But Republicans expect victory in now-Democratic Vermont, and possibly two other states governed by Democrats--Massachusetts and Connecticut. Republicans also are favored to take Ohio away from the Democratic column.

The Senate

Although Republicans have more seats at stake in this election than the Democrats--18 to 16--they are nevertheless hoping to gain enough ground to be in position in 1992 to take over that body, which currently is controlled by the Democrats, 55 to 45.

The four best Republican prospects are Hawaii, where polls give Rep. Patricia Saiki a narrow lead over Democratic incumbent Daniel K. Akaka; Massachusetts, where businessmen Jim Rappaport is hoping to exploit discontent with the governorship of Michael S. Dukakis to upset Democratic incumbent John Kerry; Iowa, where Rep. Tom Tauke is challenging Democrat Tom Harkin, and Nebraska, where former Rep. Hal Daub is battling Democrat J. James Exon.
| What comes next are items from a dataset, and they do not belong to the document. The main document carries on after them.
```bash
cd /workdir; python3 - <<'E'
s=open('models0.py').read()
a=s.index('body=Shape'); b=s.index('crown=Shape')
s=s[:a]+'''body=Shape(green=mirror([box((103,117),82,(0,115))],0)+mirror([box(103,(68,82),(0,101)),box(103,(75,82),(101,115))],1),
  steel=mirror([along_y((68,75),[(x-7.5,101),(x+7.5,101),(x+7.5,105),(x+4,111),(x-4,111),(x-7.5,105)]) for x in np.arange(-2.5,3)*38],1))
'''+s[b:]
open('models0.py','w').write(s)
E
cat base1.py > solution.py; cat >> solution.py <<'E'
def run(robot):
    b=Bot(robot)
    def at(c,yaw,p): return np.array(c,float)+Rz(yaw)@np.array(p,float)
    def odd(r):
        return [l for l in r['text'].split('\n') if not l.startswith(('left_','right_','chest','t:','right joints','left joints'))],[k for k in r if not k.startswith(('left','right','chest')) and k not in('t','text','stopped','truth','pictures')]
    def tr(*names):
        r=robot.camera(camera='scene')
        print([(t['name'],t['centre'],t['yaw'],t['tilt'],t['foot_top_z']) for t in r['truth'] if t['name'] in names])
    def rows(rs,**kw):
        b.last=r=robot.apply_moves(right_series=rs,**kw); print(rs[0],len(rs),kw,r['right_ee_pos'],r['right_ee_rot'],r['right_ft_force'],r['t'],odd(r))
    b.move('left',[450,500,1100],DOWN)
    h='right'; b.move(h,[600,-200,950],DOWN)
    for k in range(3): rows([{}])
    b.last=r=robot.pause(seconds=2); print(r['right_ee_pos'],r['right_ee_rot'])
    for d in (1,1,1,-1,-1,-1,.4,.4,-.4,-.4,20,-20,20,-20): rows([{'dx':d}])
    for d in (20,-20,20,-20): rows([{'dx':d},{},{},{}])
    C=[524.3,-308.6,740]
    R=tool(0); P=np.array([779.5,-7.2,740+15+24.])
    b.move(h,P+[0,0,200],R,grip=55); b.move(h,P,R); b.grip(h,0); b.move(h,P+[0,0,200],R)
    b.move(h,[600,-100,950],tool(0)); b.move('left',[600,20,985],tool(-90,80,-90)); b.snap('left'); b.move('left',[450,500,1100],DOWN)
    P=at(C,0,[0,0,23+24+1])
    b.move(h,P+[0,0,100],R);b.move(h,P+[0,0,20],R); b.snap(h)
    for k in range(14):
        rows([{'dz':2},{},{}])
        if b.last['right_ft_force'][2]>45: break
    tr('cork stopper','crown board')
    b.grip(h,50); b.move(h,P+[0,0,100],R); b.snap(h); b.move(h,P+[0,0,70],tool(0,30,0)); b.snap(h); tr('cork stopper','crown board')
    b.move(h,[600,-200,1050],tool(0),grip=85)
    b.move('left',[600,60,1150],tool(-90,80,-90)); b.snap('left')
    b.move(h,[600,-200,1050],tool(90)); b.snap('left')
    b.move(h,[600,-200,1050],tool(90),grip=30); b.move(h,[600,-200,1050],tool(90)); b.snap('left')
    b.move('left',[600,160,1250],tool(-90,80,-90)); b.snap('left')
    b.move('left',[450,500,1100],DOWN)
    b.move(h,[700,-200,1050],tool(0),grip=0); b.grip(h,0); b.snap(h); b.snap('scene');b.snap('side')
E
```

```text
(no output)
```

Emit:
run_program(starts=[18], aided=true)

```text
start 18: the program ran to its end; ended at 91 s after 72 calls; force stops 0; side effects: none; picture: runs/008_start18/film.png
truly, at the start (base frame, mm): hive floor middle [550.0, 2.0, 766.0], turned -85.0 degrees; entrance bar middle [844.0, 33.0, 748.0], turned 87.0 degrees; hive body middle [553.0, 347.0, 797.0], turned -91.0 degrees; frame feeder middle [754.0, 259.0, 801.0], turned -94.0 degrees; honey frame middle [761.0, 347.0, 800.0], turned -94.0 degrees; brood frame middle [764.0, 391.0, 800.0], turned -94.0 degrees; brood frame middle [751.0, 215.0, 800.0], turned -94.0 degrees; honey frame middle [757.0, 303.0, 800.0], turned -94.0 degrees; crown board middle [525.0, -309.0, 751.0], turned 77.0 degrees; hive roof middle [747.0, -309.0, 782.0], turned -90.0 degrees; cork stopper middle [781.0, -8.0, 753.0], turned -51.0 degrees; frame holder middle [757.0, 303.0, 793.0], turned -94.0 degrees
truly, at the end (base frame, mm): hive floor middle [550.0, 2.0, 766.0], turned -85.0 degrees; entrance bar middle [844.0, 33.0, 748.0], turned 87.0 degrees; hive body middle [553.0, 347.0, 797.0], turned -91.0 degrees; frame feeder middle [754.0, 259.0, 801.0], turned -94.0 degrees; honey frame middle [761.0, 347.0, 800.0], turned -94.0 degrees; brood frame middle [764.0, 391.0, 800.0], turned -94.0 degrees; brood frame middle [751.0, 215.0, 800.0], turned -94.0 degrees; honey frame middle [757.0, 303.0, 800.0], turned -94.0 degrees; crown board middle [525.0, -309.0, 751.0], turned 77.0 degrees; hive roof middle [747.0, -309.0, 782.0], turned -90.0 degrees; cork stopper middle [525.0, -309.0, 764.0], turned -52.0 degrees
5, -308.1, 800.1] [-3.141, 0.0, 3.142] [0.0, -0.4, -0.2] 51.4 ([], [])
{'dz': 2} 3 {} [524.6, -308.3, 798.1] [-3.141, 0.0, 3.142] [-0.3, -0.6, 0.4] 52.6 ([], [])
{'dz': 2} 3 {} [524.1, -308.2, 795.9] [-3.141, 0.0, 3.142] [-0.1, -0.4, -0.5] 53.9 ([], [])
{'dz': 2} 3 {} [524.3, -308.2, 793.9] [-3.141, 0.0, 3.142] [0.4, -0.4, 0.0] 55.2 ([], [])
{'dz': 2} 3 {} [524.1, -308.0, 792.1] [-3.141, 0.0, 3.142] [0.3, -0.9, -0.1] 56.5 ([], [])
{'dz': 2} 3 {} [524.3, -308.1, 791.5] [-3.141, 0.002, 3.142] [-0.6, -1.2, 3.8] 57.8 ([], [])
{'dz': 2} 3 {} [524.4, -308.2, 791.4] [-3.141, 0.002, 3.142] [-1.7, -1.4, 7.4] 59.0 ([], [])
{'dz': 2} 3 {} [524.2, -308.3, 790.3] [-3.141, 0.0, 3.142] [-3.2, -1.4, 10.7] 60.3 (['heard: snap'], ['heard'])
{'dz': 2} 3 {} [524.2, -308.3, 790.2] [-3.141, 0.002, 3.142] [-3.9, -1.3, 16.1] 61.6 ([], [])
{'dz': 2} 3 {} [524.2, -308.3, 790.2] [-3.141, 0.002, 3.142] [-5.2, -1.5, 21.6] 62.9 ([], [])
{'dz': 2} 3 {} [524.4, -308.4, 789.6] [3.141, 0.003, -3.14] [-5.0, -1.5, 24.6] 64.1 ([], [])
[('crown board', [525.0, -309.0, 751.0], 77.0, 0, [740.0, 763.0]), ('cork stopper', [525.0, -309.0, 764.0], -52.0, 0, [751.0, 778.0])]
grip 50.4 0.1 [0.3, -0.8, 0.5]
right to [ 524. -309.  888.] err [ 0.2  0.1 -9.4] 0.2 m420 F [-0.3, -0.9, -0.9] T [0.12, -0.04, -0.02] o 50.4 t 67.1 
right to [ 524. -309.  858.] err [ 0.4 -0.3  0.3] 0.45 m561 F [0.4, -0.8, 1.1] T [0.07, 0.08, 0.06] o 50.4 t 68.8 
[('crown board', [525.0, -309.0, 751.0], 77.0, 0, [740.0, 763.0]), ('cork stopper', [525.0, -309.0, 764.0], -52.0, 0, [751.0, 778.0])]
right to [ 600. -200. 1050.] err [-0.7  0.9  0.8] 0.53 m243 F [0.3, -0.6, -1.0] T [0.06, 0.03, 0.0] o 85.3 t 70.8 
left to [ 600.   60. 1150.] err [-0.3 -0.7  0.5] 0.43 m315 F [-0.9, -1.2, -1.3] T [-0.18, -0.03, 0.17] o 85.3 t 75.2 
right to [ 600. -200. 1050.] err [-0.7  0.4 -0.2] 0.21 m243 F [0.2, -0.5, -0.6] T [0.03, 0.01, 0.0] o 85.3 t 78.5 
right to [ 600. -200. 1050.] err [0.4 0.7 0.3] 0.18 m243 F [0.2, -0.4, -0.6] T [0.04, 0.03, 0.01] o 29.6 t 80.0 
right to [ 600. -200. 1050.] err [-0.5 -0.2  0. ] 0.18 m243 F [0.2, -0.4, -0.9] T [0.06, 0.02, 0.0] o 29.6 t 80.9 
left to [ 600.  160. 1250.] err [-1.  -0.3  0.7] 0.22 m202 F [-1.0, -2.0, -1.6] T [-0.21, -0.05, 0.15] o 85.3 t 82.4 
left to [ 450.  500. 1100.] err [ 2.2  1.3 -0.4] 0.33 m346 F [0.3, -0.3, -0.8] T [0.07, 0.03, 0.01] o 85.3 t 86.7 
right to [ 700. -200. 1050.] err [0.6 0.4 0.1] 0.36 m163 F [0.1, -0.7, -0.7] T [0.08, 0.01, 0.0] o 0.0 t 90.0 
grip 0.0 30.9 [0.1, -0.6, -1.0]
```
Democratic hopes for making gains of their own are highest in North Carolina, where former Charlotte Mayor Harvey Gantt is trying to upset longtime conservative hero Jesse Helms and become the second black U.S. senator since Reconstruction.

Also high on the Democratic target list is Oregon, where four-term Republican Sen. Mark O. Hatfield is facing an unexpectedly strong challenge from Democratic businessman Harry Lonsdale. In four weeks, Lonsdale narrowed Hatfield’s lead in the polls from 36 points to 6.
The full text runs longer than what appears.